Caedmon watched Ferrantino flit across the room towards him. As always, he was dressed in colourful silks that floated in the air like the tails of an ornamental fish in water and with every step, the golden bells he had tied around his right ankle tittered with high chimes.

“I’m fine,” Caedmon said, before Ferrantino had reached him.

Frowning, he waited for the healer to finish tying the bandage around his arm. He still wanted to do it himself sometimes, even though she was most certainly more skilled. The position of Your Majesty and the accompanying comforts seemed to fit ill even after two years.

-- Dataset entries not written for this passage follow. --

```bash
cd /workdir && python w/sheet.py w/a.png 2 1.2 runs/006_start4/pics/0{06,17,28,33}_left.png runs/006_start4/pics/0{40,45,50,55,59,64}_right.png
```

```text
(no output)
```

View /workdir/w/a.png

Ferrantino fussed with Caedmon’s tunic, checking to see if his leg was okay before he perched on his knee.

“Wiglaf told me all about the bandit cave you stormed. I’m composing a song about your deeds.”

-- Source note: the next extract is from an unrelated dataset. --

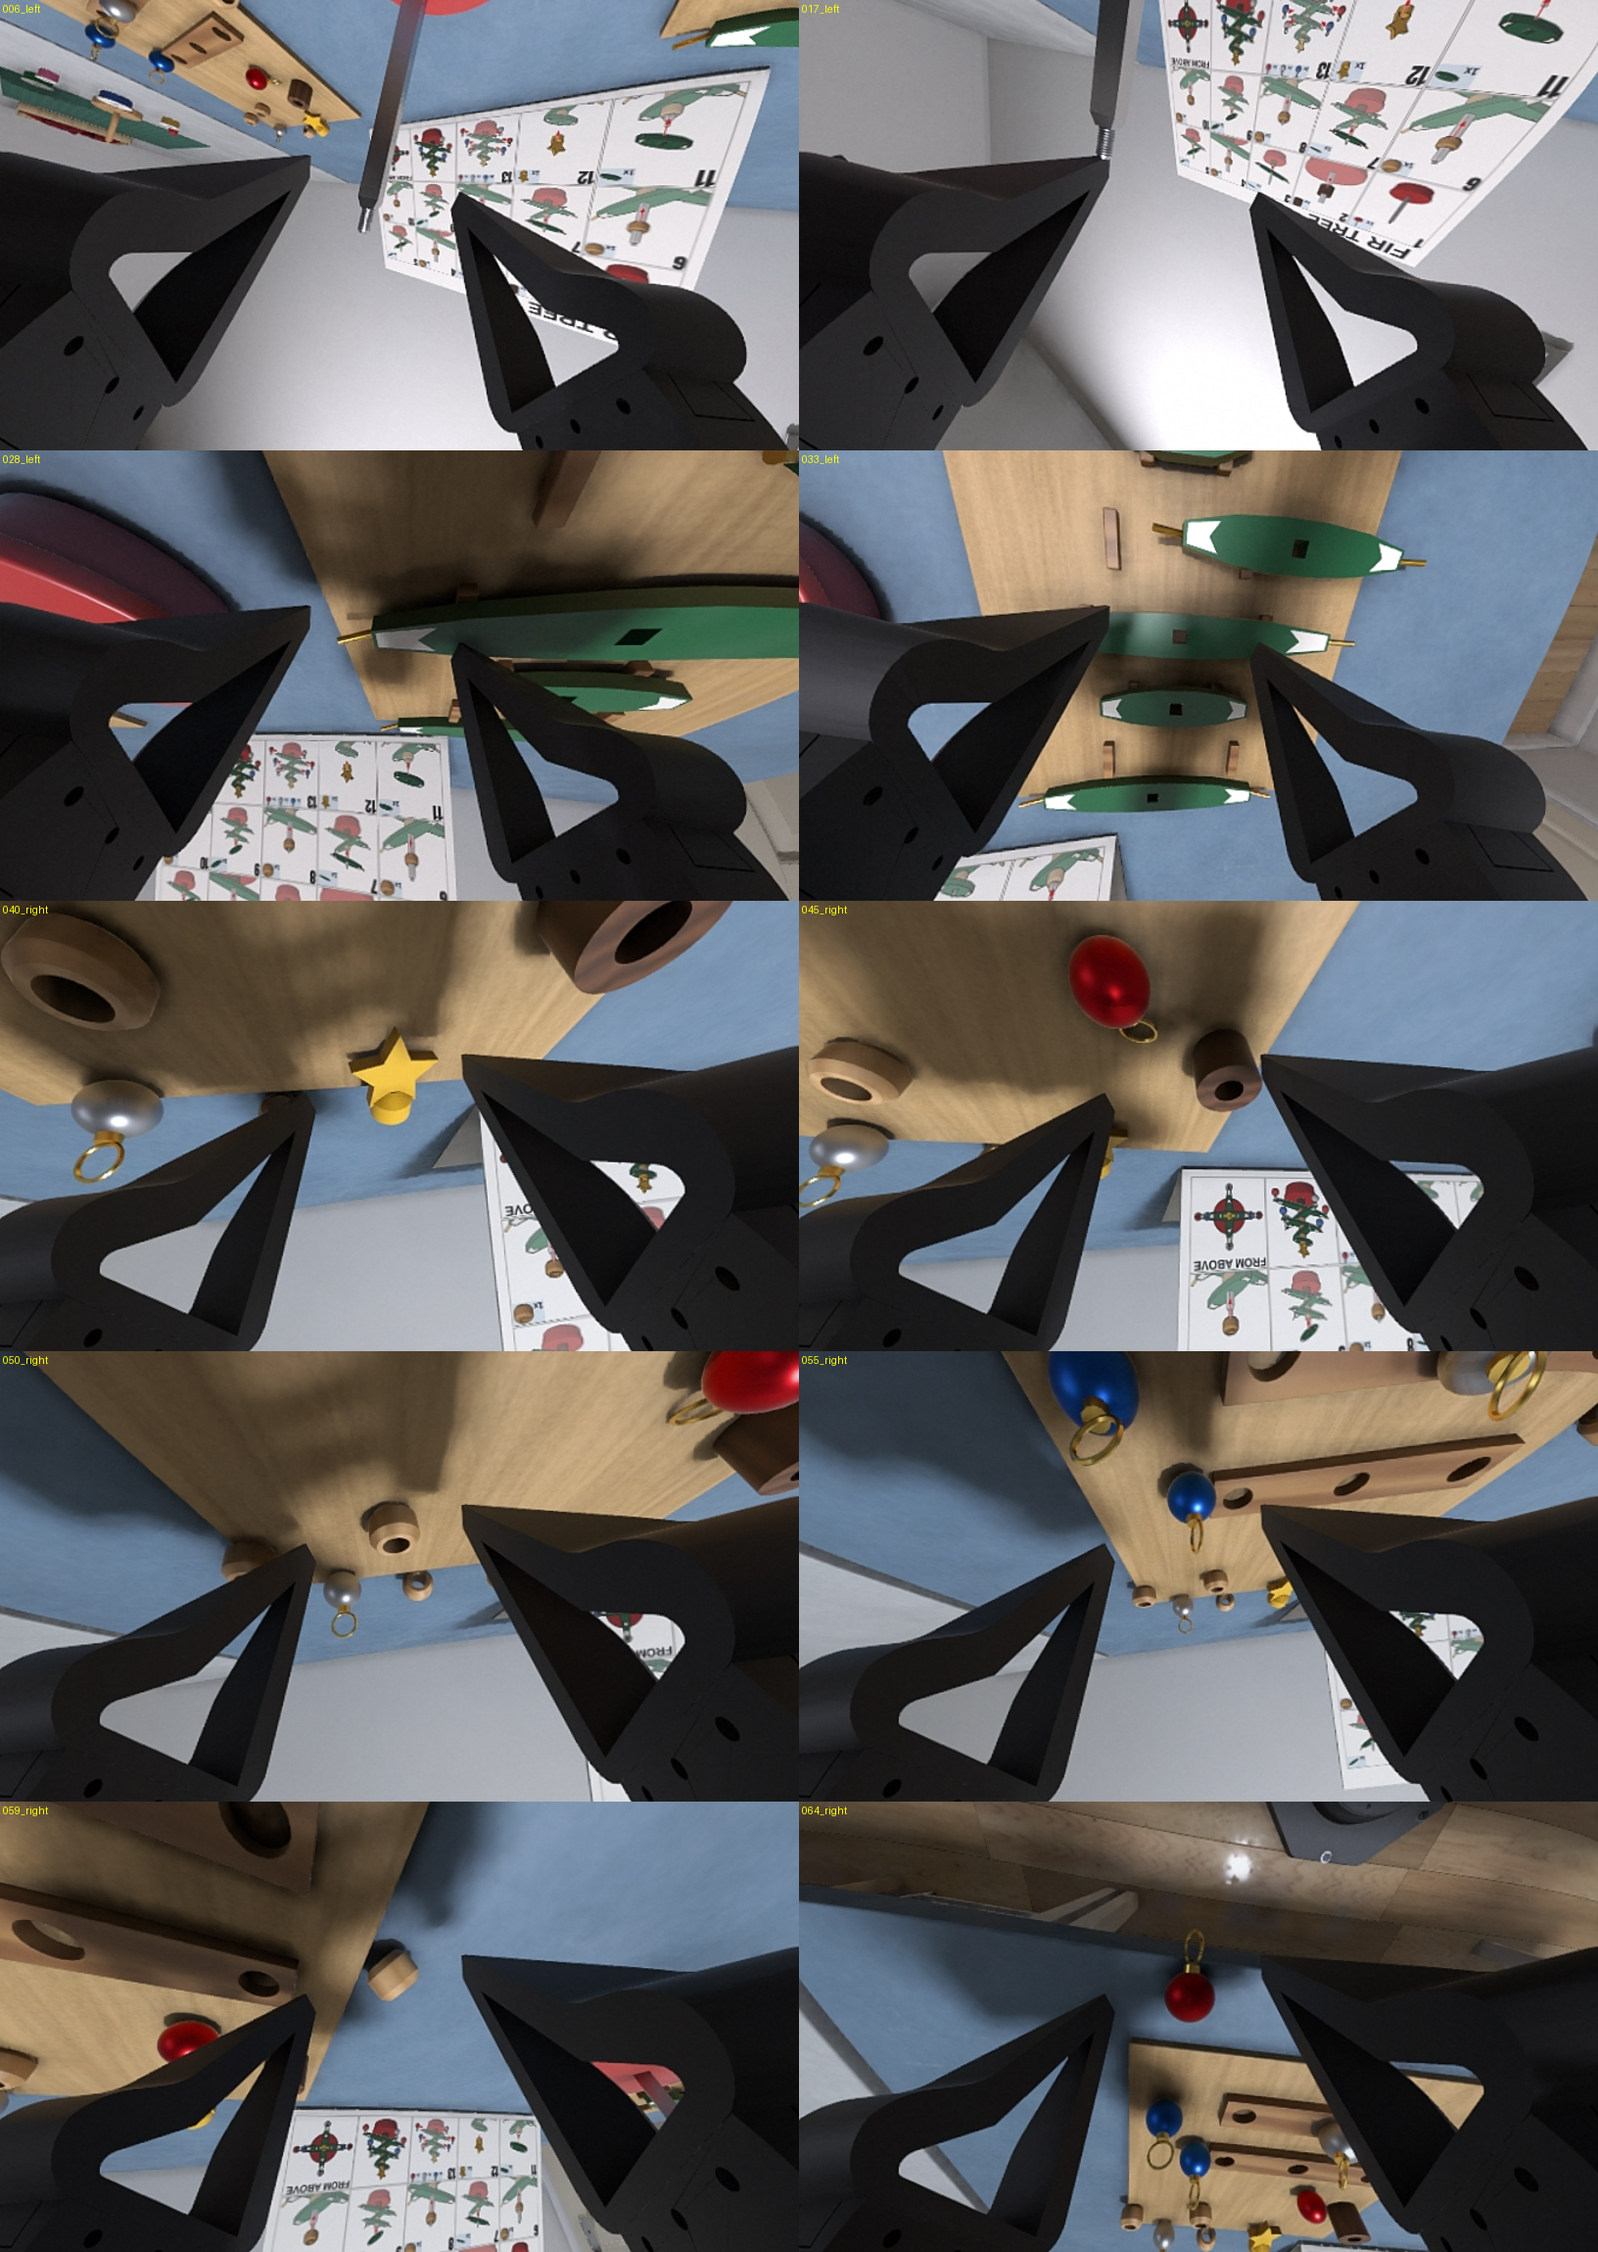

Caedmon shook his head. His deeds in general seemed to be a rich topic to mine, if the amount of songs that existed were anything to go by, but hadn’t singers like Ferrantino made it so themselves, his legend rising only as it was retold? Nevertheless, he did know his people thought him heroic now. A king who rode at the head of every battle, who fought monsters to protect the peasants, who went out to root out the bandits blighting the roads to the crown city himself – but it shouldn’t be special, really. Yet his people had spent thirty years under Caedmon’s uncle, who was uninterested in his country and bored by his duties, and so oblivious to the rules of war while at the same time convinced he was a master that he’d gotten his two adults heirs killed before he himself had died to an embarrassingly obvious ambush. Caedmon, head of the crown city guard at that point, had been called in to clean up the mess and watch over his uncle’s last remaining spawn Grecia. As the queen, now fully orphaned and not even a year old at the point of her father’s death, was unlikely to hold court, he’d even gotten a crown for his trouble.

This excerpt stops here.